- Born: James Love Barksdale January 24, 1943 (age 83) Jackson, Mississippi, U.S.
- Education: University of Mississippi
- Known for: CEO of Netscape COO of FedEx Board Member of Time Warner
- Spouses: Sarah Weems "Sally" McDonnell ​ ​(m. 1965; died 2003)​; Donna Kennedy Sones ​ ​(m. 2005)​;
- Children: 6

= James L. Barksdale =

American executive

James Love Barksdale (born January 24, 1943) is an American executive who served as the president and CEO of Netscape from January 1995 until the company merged with AOL in March 1999.

==Early life==
James Barksdale was born in Jackson, Mississippi. He received a B.A. in business administration from the University of Mississippi in 1965. While there, Barksdale became a member of the Eta chapter of the Sigma Chi fraternity.

==Career==
As CEO of Netscape, Barksdale was called before Congress several times during hearings about Microsoft and its alleged abuse of its operating system monopoly to dominate the web browser market (see also: Browser wars). At one point he addressed the entire room: "How many of you use Intel-based PCs in this audience, not Macintoshes?" Most people in the room raised their hands. "Of that group who use PCs, how many of you use a PC without Microsoft's operating system?" All of the hands went down. He said to the Senate panel, "Gentlemen, that is a monopoly."

Before Netscape, Barksdale had worked as CEO of McCaw Cellular/AT&T Wireless and, before that, as Vice President and COO of FedEx. After departing Netscape, he founded The Barksdale Group, an investment and advisory group created for the purpose of helping Internet service companies. He served on the boards of AOL and its successors (AOL Time Warner and then TimeWarner), as well as Sun Microsystems, myCFO, FedEx (until 2018) and Mississippi Today. President George W. Bush appointed him to the President's Foreign Intelligence Advisory Board in 2002.

Between March and July 2009, construction crews working for Barksdale's Spread Networks completed a nearly straight fiber-optic link between Chicago and New York City. By shaving 3 milliseconds off the previously fastest connection between these two trading centers, Barksdale, according to some industry insiders, can charge 8 to 10 times the going rate because any algorithmic trading algorithm not operating on his network is at a significant speed disadvantage. The line was built almost entirely with his personal funds and in secret lest a competitor attempt to build another line before he was able to finish it.

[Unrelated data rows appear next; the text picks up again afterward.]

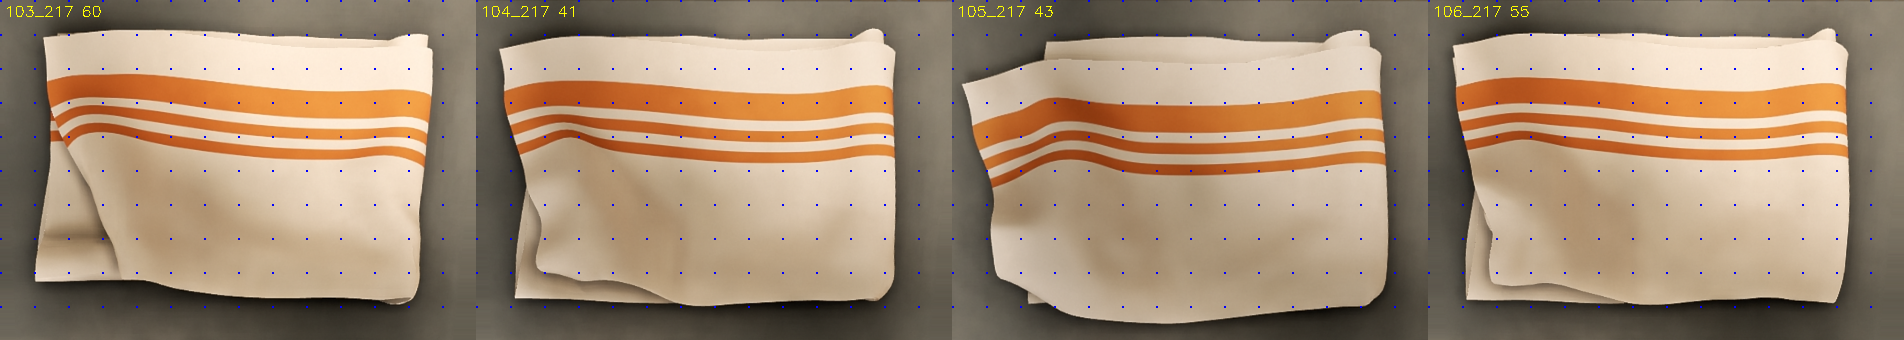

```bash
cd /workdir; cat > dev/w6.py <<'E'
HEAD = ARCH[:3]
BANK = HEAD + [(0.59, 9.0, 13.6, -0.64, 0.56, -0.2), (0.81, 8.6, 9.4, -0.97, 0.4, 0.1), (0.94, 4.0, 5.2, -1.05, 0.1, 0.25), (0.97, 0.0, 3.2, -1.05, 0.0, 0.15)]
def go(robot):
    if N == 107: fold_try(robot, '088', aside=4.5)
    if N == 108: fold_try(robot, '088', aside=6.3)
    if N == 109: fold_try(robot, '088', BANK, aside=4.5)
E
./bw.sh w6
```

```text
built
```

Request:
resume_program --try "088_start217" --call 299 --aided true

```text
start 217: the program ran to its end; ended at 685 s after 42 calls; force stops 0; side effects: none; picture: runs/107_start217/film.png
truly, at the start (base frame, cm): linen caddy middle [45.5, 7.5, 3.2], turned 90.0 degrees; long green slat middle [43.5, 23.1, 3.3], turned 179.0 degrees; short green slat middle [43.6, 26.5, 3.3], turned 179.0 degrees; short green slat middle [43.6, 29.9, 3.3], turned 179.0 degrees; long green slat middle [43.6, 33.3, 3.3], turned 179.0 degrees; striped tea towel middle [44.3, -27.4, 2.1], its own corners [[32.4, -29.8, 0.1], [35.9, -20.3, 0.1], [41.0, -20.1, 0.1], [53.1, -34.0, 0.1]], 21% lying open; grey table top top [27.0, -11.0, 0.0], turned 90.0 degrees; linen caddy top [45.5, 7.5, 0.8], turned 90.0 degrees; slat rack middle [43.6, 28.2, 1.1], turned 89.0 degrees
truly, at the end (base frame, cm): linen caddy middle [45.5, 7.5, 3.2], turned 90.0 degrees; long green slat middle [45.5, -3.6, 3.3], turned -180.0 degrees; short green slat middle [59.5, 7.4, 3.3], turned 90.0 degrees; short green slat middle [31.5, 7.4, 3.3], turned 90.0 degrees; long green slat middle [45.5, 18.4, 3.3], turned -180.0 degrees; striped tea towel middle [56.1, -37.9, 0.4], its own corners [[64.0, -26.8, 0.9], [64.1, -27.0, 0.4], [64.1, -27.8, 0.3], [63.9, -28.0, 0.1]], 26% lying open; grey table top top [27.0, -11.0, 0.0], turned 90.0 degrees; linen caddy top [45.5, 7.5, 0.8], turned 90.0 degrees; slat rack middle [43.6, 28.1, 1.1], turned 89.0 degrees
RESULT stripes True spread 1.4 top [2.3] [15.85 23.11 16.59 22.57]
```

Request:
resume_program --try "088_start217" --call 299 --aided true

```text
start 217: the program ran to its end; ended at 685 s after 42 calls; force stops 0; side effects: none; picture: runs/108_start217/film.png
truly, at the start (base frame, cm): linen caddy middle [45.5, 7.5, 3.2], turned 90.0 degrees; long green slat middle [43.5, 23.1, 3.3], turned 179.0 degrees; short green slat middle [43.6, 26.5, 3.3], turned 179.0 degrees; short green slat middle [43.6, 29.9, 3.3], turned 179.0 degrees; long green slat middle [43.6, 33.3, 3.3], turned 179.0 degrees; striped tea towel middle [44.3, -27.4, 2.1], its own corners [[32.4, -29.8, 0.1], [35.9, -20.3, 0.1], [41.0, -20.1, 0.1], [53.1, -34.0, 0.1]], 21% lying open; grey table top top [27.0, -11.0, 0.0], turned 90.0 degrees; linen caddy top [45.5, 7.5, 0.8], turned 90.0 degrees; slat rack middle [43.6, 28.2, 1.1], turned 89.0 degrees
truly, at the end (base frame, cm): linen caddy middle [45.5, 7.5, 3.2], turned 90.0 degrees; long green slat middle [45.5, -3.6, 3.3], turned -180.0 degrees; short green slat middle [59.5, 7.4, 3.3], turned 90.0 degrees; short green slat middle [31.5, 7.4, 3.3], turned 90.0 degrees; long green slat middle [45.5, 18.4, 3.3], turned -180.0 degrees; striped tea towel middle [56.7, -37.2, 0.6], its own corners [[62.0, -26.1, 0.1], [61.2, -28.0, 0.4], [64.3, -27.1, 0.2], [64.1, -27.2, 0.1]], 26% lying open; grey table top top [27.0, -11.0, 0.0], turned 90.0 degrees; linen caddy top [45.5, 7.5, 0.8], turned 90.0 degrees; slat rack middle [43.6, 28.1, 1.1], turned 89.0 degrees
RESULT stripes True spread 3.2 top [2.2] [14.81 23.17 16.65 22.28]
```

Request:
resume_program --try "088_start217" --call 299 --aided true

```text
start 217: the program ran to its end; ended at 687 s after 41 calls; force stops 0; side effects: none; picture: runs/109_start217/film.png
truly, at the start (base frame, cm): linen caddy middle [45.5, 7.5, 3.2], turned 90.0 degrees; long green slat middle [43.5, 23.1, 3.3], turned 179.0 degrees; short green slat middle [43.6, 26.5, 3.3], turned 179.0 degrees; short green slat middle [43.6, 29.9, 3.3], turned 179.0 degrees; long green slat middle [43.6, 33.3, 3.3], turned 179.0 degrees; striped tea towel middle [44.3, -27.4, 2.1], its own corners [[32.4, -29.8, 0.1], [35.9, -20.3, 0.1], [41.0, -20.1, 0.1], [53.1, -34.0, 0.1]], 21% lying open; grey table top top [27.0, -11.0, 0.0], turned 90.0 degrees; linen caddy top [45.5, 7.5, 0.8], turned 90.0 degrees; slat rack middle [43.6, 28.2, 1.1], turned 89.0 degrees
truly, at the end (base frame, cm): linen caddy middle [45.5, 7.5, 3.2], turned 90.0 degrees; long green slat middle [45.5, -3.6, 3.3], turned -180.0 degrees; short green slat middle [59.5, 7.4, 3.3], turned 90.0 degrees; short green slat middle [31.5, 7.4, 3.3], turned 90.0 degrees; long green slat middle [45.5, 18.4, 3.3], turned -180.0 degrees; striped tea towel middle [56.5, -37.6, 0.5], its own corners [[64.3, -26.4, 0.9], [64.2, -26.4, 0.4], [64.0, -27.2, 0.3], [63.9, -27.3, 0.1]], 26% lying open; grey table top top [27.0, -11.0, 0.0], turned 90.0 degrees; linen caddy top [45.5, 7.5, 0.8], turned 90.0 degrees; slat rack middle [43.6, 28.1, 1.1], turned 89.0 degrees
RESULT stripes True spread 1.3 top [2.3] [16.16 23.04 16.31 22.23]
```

==Personal life and philanthropy==
He and his late wife, Sally, gave a US$5.4 million endowment to the University of Mississippi to help form the McDonnell-Barksdale Honors College. In January 2000, they gave US$100 million to the State of Mississippi to create The Barksdale Reading Institute, a joint venture with the Mississippi Department of Education and the state's public universities.

His wife, Sally Barksdale, died of cancer in 2003. He has three children and five grandchildren. To honor his deceased wife, Barksdale asked that the Honors College be renamed the Sally McDonnell Barksdale Honors College.

In 2005, he married Donna Kennedy Sones of Jackson, Mississippi; between them they have six children and five grandchildren. Barksdale's latest gift, given in conjunction with his wife Donna, created the Mississippi Principal Corps at the University of Mississippi that aims to change the way the state's school principals are trained.

His brother, Rhesa Barksdale, is a federal judge on the U.S. Court of Appeals for the Fifth Circuit.